The stark spire of Christ Church rose ahead as he neared Spitalfields Market on the right. And just before Christ Church on the left came Fournier Street, where Charlotte had spent most of the first three years of her life. The impulse to turn and drive down the street was almost irresistible, but that would take him into Brick Lane, which was one way in the opposite direction, and he didn’t want to backtrack.
But in his mind’s eye he saw the tall, narrow Georgian house with its blue door and heavily shuttered windows. Charlotte’s parents, Sandra and Naz Malik, had bought it when no one wanted to live in Whitechapel and had restored it with much love and little money. When they’d died, the house had sold for more than they could have dreamed, and that money had gone into trust for Charlotte.
This was Charlotte’s heritage, he thought, the bold graffiti and the women in silks bright as butterflies, the accents of the passersby mingling Cockney, Punjabi, and Urdu. How much did Charlotte remember, even now?
Her mother, Sandra, a brilliant fabric artist, had used the colors and textures of the East End in her work. Her father, Naz, a second-generation Pakistani, had been a lawyer who’d made a good practice representing local clients.
After their deaths, unwilling to let Charlotte go to maternal relatives who were both grasping and criminal, Kincaid and Gemma had petitioned social services to allow them to foster Charlotte.
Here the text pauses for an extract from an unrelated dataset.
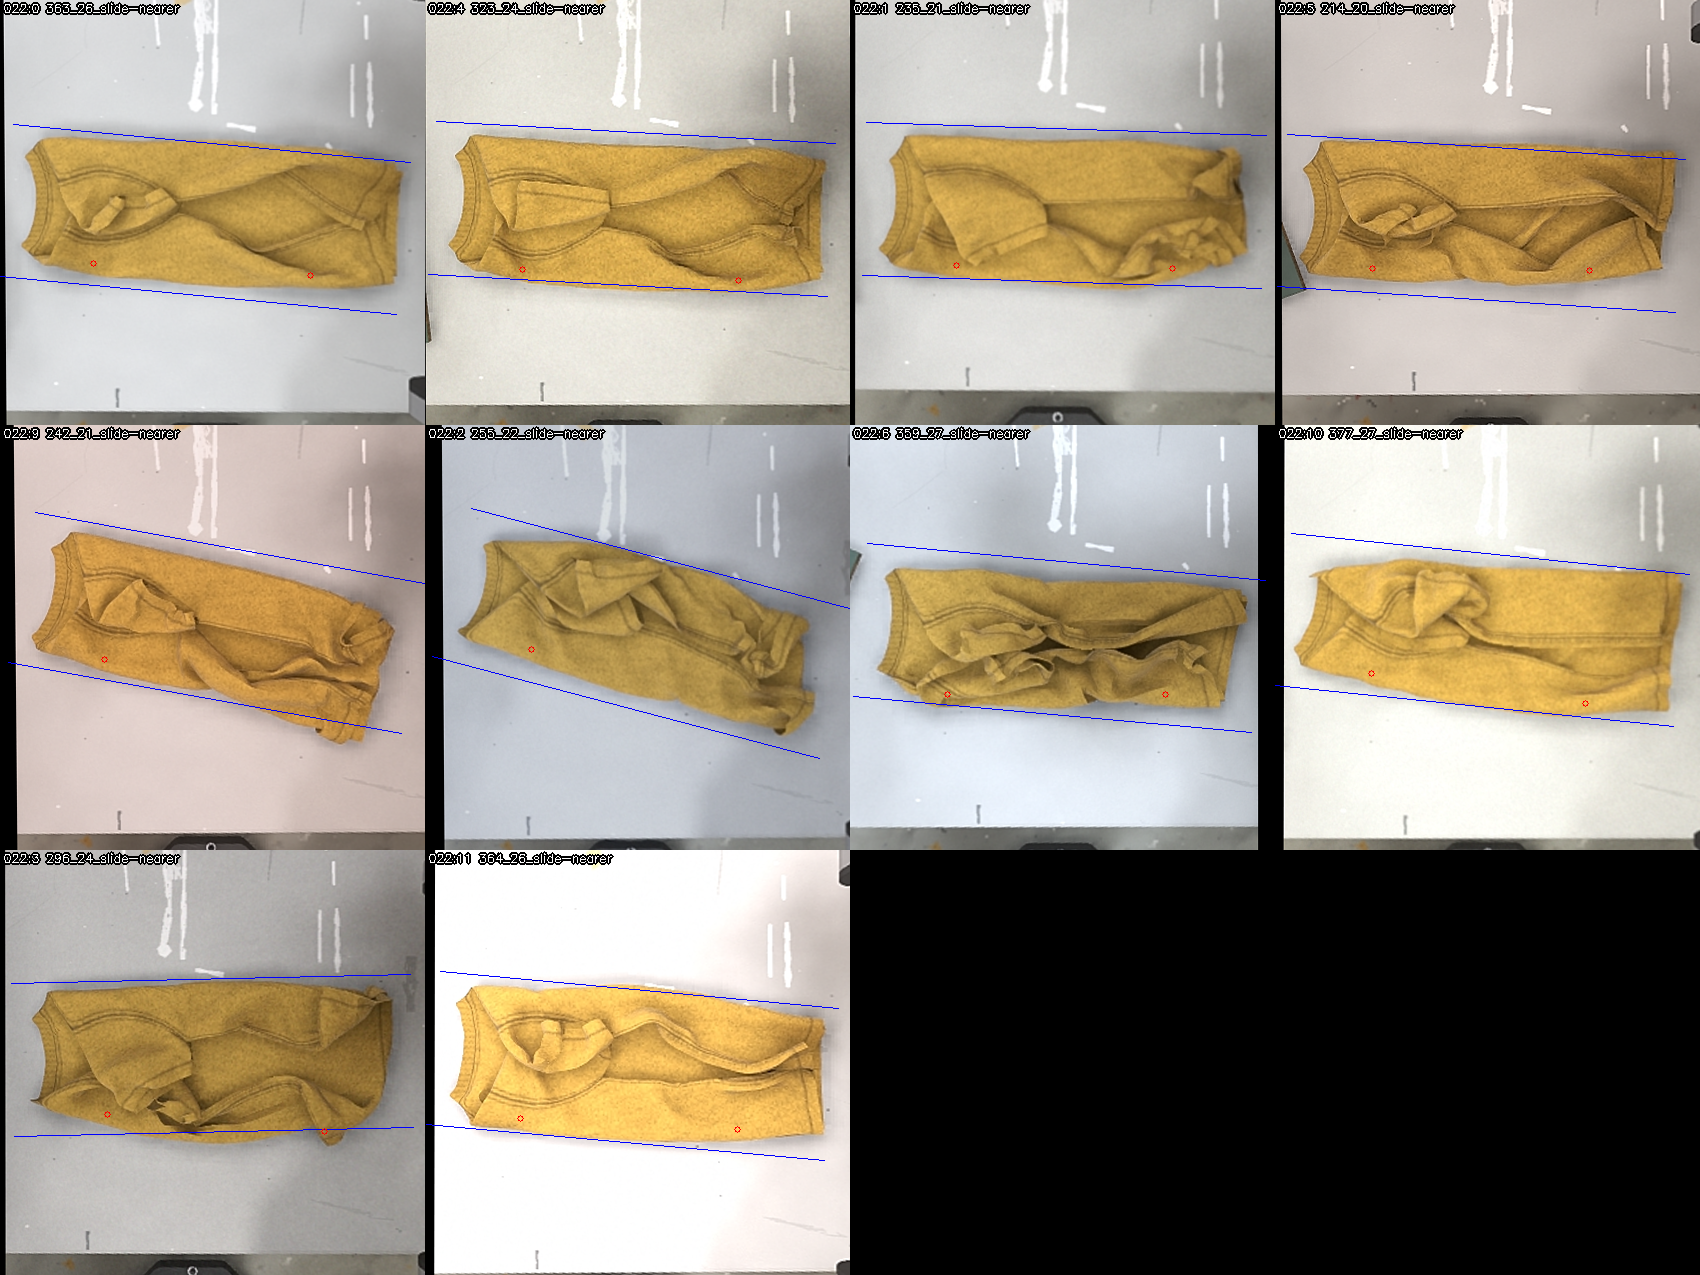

Although Louise Phillips, Naz’s law partner and the executor of Naz and Sandra’s estate, was fond of Charlotte and assiduous in looking after her financial affairs, she’d had no desire to take on the everyday care of a small child.
The thought reminded him that he’d been neglecting to check on Louise, who was recovering from a case of tuberculosis—and on Tam, Louise’s friend and neighbor, who’d been badly injured in the grenade explosion at St. Pancras. He felt, for the first time in his life, overwhelmed by others’ troubles.
And now this. He shook his head, forcing himself to concentrate as he turned into Whitechapel, nearing the hospital. But he was afraid of what he would find.
The Royal London Hospital was, in Kincaid’s opinion, an architect’s nightmare. The classical eighteenth-century frontage had grown additions over the years that ranged from Victorian to the latest in postmodern glass blocks, all jumbled together as if they’d been dumped from a grab bag. But the sight of the bright red air ambulance on its pad cheered him, and he thought that one day he must bring the children to see it.
And how lucky for Denis—or so Kincaid hoped—that he had been injured so near London’s major trauma hospital and hadn’t needed the air ambulance to get him here.
Once he’d managed to park the car and find his way to the main desk, a receptionist pointed him to the Adult Critical Care ward and he found it quickly enough. As he entered the ward’s waiting area, Detective Chief Superintendent Tom Faith rose to greet him.
Faith wore golfing clothes, the sportiness of the attire incongruous with the worried frown on his face. “Duncan. Good of you to come.” He clasped Kincaid’s hand in a firm grip, then sat again, motioning Kincaid to an adjacent chair.